Издание получится превосходным, и именно его будут предпочитать исследователи творчества Фета, потому что составители добросовестно ориентировались на предварительные заготовки поэта перед смертью.
Марья Петровна эти заготовки, как уже говорилось, доверила Великому князю. А с Николаем Николаевичем она сблизилась за время работы очень тесно, по какому-то «естественному сродству», и им всем, включая Екатерину Владимировну, секретаря, было хорошо в маленьком доме на Плющихе. Но через 16 месяцев после смерти мужа Марьи Петровны не стало.

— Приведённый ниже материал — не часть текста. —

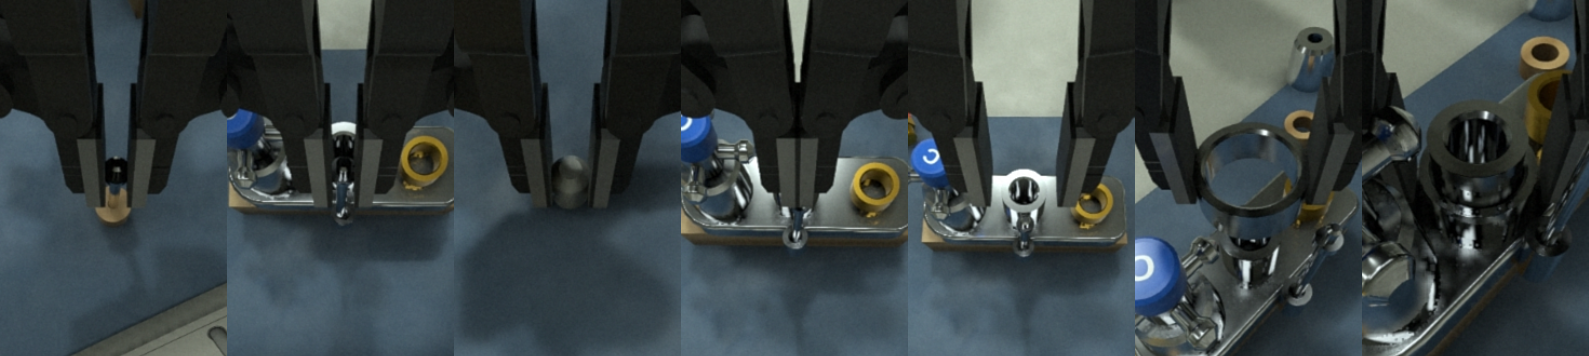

Похоронили ее в Клейменове, рядом с мужем. Софья Андреевна Толстая в письме Николаю Николаевичу Страхову случившееся описала зачем-то неприятно и жестоко: «Похоронила я на днях Марью Петровну, и очень было грустно, что с ней рушилось еще одно гнездо друзей. Очень она, бедная, страдала; кончилось все параличом мозга – ей втянуло язык в горло, она три дня хрипела. Не дай Бог такой смерти! На другой день она уже совсем разложилась, и это растлевшее жалкое человеческое подобие положили в роскошнейший цинковый гроб, разукрасили большим количеством венков, но никто слезы не пролил и никто ей в гроб цветка не положил, чтобы хоть что-нибудь коснулось ее, что была природа и жизнь! Жутко просто, какое проклятие на богатых! Она даже землей никогда не будет, а пролежит вечно в жестянке и в подвале, как и ее муж».